A ideia original era isolar os islamistas a fim de evitar que eles radicalizassem os demais detentos, mas o Ministro da Justiça Jean-Jacques Urvoas reconheceu que ao alojá-los em pavilhões prisionais separados, os islamistas na realidade se tornaram ainda mais violentos por se sentirem encorajados pelo que eles chamavam de "efeito grupal".
O relatório também denunciou o surgimento de uma "indústria da desradicalização", na qual associações e organizações não governamentais, sem nenhuma experiência em desradicalização, obtiveram contratos lucrativos do governo. "Várias associações, buscando financiamento público em períodos de vacas magras, se viraram para o setor de desradicalização, sem nenhuma experiência", de acordo com a senadora Benbassa.
Benbassa ressaltou que o programa de desradicalização do governo foi mal concebido, implantado apressadamente por razões políticas em meio à crescente ameaça jihadista. "O governo estava em pânico em consequência dos ataques jihadistas" assinalou ela. "Foi o pânico que guiou as ações do governo.
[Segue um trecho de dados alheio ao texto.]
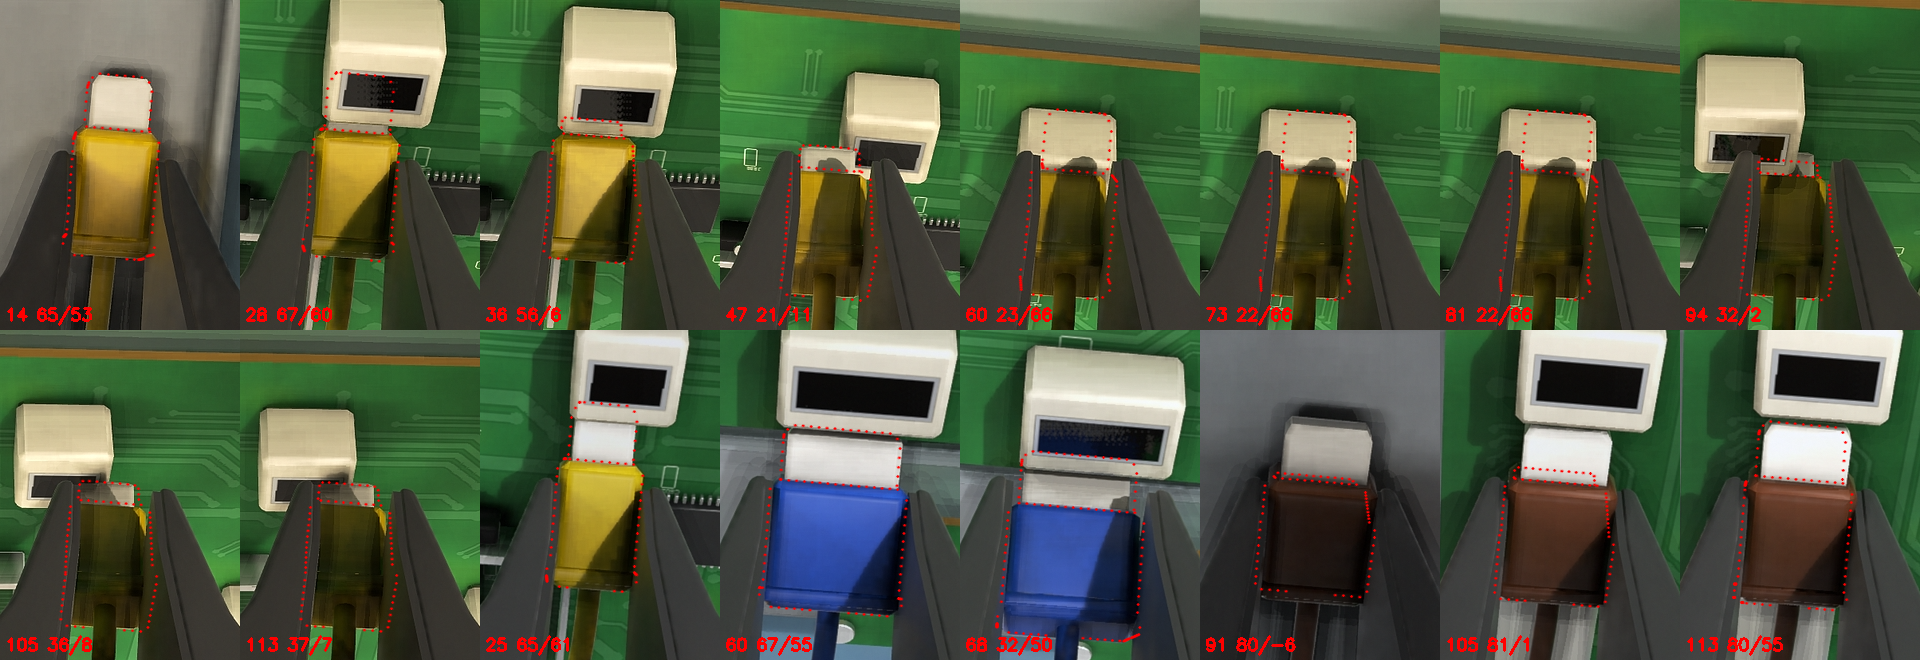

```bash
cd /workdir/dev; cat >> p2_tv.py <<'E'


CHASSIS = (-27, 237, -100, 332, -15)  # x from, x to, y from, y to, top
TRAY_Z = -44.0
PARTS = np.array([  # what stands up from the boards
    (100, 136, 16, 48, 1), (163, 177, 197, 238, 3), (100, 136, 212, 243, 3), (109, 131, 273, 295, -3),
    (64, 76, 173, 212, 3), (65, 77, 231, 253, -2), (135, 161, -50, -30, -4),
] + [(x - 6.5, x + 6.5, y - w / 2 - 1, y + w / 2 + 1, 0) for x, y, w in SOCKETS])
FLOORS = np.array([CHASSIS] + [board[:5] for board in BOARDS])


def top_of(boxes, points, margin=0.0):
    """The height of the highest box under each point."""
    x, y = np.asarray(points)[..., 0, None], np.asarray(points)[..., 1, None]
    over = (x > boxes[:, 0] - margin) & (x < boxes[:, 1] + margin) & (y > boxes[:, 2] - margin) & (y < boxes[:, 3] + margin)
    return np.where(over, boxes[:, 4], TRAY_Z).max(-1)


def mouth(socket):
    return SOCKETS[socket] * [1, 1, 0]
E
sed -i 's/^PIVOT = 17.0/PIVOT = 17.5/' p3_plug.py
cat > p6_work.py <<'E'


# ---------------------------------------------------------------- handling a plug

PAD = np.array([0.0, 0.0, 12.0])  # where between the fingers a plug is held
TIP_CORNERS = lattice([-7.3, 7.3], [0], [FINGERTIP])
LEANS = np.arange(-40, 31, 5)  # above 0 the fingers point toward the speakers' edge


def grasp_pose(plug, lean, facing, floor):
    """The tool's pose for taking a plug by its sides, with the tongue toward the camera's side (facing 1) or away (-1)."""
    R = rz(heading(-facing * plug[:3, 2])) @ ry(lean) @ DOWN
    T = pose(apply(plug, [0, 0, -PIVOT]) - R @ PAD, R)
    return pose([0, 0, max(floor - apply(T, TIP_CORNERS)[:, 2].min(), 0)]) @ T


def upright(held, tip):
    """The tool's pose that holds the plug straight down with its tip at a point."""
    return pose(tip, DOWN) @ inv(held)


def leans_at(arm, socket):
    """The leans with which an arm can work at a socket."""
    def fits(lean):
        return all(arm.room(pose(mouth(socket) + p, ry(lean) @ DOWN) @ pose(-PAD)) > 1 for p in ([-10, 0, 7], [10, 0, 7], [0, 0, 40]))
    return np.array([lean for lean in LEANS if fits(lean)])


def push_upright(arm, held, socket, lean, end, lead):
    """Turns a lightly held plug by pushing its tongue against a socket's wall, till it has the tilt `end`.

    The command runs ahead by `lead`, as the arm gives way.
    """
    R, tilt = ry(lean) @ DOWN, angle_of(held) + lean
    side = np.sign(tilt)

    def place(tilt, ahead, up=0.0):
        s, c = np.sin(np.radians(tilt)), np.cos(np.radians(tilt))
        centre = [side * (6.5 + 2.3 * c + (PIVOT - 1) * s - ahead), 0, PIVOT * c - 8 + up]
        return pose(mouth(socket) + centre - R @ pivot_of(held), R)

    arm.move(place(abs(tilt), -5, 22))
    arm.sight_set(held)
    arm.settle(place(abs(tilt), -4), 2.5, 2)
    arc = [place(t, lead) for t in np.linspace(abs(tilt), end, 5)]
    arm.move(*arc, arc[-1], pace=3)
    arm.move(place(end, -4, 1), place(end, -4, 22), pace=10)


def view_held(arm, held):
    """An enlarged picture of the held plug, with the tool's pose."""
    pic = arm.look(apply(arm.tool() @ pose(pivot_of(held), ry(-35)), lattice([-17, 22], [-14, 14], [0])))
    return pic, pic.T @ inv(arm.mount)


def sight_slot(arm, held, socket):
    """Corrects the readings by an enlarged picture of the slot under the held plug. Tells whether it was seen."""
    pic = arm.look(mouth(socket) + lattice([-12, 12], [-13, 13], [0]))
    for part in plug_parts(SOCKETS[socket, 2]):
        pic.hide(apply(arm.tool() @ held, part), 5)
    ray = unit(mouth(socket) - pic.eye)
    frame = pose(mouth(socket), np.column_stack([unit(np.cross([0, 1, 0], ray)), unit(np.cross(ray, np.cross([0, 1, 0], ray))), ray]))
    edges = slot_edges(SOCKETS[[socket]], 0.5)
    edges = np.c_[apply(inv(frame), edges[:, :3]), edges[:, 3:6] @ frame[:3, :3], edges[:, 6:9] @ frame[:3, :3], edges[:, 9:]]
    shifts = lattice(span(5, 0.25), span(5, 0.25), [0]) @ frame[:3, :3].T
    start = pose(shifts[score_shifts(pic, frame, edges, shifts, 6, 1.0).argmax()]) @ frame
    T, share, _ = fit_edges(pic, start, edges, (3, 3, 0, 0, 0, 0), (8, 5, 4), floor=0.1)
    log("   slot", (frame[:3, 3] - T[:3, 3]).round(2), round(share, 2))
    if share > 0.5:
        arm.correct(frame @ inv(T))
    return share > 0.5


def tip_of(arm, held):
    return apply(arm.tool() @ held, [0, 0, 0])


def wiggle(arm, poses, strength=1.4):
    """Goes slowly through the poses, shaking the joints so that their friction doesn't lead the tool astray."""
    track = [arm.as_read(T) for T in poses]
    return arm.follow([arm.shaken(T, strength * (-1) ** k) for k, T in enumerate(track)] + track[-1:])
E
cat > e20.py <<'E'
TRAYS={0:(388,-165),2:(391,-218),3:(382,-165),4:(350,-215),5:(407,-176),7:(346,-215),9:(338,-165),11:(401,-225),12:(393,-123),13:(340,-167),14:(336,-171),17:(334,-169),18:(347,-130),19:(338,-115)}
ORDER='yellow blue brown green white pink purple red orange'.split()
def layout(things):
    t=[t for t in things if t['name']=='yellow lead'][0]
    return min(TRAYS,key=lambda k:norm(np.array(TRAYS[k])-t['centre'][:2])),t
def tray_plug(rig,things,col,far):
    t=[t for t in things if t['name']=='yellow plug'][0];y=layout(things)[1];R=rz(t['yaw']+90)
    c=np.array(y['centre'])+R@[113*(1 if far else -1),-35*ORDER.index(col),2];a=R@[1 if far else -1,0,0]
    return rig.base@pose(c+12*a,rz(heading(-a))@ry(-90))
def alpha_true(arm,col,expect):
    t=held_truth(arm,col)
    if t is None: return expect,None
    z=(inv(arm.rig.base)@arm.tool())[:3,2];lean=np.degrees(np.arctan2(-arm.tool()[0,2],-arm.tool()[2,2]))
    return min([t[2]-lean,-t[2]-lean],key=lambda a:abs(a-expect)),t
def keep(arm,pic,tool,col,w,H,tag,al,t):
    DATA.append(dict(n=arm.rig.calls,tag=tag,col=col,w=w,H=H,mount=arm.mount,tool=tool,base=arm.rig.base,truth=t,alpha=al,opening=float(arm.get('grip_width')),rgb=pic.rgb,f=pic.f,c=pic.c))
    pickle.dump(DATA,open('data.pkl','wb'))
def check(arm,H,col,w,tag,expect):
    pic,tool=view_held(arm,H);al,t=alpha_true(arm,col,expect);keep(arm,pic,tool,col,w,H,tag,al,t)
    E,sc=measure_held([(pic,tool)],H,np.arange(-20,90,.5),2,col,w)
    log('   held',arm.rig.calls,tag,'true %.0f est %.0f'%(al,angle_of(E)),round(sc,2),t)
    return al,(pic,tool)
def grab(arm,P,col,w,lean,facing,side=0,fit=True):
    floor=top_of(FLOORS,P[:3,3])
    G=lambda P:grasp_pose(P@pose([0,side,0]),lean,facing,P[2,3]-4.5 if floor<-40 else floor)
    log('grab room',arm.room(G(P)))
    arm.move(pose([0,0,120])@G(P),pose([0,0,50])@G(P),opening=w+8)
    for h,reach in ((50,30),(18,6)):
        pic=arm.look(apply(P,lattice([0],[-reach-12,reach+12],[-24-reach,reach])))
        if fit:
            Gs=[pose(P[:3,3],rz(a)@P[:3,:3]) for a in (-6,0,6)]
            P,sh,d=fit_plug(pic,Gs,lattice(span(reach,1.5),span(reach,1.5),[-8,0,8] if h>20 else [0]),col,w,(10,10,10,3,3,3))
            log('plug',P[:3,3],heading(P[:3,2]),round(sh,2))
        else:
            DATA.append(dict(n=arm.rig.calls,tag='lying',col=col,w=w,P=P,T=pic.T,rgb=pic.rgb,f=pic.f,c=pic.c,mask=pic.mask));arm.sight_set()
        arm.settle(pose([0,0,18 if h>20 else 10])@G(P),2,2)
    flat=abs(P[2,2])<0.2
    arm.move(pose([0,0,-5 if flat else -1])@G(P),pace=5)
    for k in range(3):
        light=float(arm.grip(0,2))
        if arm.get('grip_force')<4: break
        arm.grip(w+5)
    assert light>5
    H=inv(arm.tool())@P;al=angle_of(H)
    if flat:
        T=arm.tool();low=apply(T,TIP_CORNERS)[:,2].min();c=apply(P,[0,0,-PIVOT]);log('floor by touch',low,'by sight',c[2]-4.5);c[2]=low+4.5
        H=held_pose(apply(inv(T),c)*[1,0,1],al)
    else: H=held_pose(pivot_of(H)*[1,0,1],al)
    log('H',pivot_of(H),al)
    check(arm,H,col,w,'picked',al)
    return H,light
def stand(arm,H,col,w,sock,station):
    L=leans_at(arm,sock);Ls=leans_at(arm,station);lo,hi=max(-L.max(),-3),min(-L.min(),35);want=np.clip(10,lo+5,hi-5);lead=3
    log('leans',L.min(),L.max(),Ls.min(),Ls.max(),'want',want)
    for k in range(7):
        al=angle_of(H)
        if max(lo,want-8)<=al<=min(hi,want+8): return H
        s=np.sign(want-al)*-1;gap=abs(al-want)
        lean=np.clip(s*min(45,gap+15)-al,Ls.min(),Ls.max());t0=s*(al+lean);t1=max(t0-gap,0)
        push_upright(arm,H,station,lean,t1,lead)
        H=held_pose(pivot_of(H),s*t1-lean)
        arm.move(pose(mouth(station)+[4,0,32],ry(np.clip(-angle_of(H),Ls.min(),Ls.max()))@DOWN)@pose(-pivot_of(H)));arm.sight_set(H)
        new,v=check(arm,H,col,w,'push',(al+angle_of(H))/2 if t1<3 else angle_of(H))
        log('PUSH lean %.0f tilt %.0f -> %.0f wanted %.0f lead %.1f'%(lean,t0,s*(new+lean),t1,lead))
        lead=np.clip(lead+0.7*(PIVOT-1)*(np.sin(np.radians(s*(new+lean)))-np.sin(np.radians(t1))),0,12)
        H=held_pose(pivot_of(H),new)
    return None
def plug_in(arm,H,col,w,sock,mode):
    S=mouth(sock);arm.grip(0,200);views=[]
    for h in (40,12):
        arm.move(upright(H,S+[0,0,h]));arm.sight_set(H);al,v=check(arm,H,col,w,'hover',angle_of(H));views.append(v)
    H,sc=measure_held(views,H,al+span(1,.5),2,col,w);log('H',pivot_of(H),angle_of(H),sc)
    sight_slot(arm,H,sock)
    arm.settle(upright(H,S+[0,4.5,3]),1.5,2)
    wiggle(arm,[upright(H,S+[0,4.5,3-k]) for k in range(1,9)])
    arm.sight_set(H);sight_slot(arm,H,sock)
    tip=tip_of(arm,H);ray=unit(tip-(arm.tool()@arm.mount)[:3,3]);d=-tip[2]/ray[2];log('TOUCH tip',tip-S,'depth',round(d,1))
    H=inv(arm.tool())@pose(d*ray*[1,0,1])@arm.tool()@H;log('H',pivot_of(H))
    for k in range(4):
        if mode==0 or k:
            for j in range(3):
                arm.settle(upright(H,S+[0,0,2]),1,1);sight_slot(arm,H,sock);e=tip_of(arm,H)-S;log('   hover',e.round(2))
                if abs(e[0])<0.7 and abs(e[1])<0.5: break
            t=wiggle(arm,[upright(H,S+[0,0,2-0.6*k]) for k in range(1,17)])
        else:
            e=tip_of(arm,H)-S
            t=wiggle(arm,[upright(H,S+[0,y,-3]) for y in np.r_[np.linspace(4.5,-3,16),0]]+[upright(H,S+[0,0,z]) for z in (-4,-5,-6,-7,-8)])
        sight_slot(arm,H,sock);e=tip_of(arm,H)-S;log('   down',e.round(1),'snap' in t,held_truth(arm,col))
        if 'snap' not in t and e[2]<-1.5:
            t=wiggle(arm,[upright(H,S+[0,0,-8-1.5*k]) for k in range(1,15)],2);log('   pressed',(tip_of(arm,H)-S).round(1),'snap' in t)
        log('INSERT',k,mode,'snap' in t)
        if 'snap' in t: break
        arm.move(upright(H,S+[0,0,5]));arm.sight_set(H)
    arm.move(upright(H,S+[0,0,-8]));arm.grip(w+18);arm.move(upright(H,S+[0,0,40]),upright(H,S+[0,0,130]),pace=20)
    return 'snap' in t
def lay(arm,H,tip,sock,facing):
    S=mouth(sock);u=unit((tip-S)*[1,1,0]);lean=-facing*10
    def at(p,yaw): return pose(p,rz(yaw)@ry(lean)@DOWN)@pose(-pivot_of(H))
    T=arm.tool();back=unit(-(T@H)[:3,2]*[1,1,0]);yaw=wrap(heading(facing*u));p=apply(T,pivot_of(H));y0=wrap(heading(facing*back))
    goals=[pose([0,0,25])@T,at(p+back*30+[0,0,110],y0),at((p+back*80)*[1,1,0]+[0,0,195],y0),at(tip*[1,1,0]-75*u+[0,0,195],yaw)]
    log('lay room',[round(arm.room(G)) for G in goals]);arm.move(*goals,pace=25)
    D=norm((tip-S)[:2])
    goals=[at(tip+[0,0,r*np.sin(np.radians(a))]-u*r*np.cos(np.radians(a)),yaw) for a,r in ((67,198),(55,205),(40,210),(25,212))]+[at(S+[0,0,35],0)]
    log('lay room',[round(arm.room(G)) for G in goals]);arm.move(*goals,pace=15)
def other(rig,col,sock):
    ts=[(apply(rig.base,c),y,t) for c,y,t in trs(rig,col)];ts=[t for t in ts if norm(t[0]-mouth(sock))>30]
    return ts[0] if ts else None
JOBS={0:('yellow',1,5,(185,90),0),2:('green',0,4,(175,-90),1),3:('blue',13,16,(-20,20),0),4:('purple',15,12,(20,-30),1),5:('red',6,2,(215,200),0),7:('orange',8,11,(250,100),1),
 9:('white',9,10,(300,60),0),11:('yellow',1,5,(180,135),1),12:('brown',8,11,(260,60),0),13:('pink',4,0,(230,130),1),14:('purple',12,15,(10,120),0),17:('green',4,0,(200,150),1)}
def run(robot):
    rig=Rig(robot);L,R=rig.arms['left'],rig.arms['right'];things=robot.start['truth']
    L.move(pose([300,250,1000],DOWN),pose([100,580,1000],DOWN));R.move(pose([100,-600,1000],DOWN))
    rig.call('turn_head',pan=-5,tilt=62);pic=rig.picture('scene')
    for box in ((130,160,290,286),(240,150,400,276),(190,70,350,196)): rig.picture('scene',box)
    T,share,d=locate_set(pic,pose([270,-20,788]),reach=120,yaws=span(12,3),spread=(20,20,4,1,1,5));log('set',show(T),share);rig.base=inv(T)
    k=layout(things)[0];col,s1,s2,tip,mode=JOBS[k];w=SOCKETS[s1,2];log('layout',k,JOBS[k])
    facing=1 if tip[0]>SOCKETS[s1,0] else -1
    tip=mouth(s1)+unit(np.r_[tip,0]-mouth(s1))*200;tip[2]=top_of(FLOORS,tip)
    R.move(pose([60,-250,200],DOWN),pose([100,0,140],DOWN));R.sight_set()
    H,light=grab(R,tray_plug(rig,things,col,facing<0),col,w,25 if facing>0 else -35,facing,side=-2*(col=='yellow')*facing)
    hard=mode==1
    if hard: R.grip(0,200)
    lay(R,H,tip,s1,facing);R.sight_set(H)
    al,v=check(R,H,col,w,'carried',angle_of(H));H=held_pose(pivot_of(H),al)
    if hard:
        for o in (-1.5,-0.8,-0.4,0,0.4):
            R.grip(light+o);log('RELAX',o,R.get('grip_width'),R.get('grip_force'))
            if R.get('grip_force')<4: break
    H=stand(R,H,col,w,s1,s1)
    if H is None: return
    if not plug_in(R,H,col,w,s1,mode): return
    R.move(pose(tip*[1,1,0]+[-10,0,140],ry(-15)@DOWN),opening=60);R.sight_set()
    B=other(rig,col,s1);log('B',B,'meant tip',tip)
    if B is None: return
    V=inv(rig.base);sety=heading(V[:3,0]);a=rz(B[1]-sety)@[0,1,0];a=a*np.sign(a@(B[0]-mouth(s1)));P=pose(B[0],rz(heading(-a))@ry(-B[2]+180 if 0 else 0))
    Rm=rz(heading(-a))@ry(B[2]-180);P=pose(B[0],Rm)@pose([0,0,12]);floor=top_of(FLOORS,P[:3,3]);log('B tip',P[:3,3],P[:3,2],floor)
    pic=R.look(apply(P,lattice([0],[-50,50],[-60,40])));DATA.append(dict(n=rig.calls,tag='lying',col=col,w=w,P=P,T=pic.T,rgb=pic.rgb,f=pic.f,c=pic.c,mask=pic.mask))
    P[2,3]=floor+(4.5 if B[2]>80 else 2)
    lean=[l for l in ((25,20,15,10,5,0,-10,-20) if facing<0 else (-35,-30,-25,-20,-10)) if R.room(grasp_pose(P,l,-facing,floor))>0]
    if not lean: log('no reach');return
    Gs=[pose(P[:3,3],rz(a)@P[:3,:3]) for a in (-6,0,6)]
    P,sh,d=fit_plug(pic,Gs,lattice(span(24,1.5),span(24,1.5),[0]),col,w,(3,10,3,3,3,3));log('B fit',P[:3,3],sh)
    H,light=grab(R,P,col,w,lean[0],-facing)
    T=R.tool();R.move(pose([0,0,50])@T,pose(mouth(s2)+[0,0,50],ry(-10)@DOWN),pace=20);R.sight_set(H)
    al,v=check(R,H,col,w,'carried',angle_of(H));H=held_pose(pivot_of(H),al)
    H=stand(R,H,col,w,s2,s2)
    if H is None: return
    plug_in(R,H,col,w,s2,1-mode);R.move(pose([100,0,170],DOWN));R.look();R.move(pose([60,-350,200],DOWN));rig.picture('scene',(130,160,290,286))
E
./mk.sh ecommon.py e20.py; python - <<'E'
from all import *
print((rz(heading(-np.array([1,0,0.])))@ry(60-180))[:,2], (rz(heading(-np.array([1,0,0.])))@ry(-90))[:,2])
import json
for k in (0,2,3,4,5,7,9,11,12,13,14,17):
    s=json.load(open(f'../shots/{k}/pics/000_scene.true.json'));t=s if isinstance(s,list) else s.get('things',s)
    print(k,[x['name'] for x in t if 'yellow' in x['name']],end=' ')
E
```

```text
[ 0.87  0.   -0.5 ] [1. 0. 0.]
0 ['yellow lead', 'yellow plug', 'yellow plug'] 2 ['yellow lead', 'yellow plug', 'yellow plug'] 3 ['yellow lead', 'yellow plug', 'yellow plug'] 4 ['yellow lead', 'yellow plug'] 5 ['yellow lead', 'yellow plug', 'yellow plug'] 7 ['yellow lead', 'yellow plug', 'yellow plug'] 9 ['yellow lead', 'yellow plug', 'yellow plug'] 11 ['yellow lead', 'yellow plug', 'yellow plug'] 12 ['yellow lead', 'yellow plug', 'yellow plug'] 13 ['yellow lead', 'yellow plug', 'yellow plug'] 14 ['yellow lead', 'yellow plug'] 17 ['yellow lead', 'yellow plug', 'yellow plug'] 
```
O timing político era curto, se fazia necessário tranquilizar o público em geral."
O sociólogo franco-iraniano Farhad Khosrokhavar, especialista em radicalização, realçou à France 24 que a única opção do governo para lidar com os jihadistas violentos é encarcerá-los:
"Há aqueles passíveis de serem desradicalizados, mas nem todos. Isso é impossível com os jihadistas violentos, aqueles totalmente convictos. Os jihadistas com estes perfis são extremamente perigosos, eles representam cerca de 10% a 15% dos radicalizados. A prisão provavelmente é uma das únicas maneiras de lidar com esses obstinados fiéis".
Em entrevista concedida ao L'Obs, Benbassa assinalou que o governo também não teve sucesso quanto à prevenção:
"Jovens candidatos ao jihadismo devem ser socializados. Temos que profissionalizá-los, dar-lhes um acompanhamento individualizado. Isto envolve a ajuda da família, imãs, policiais locais, educadores, psicólogos e líderes empresariais, que também podem colaborar..."
"Eu também acho que os nossos líderes políticos deveriam adotar um pouco mais de sobriedade e humildade ao abordarem esse complexo fenômeno. A tarefa é extremamente complicada". 'Desradicalizar' uma pessoa não é um trabalho de seis meses. Essas pessoas, às quais não foram dadas um ideal e que ainda não abraçaram a ideologia do Estado Islâmico, não irão se livrar dela facilmente. Não há um abre-te sésamo".
O Senador Philippe Bas, presidente da Comissão do Senado que encomendou o relatório descreveu o programa de desradicalização do governo da seguinte maneira: "é um total fiasco. Tudo tem que ser repensado, tudo deve ser redesenhado a partir do zero".
Soeren Kern é Colaborador Sênior do Gatestone Institute de Nova Iorque.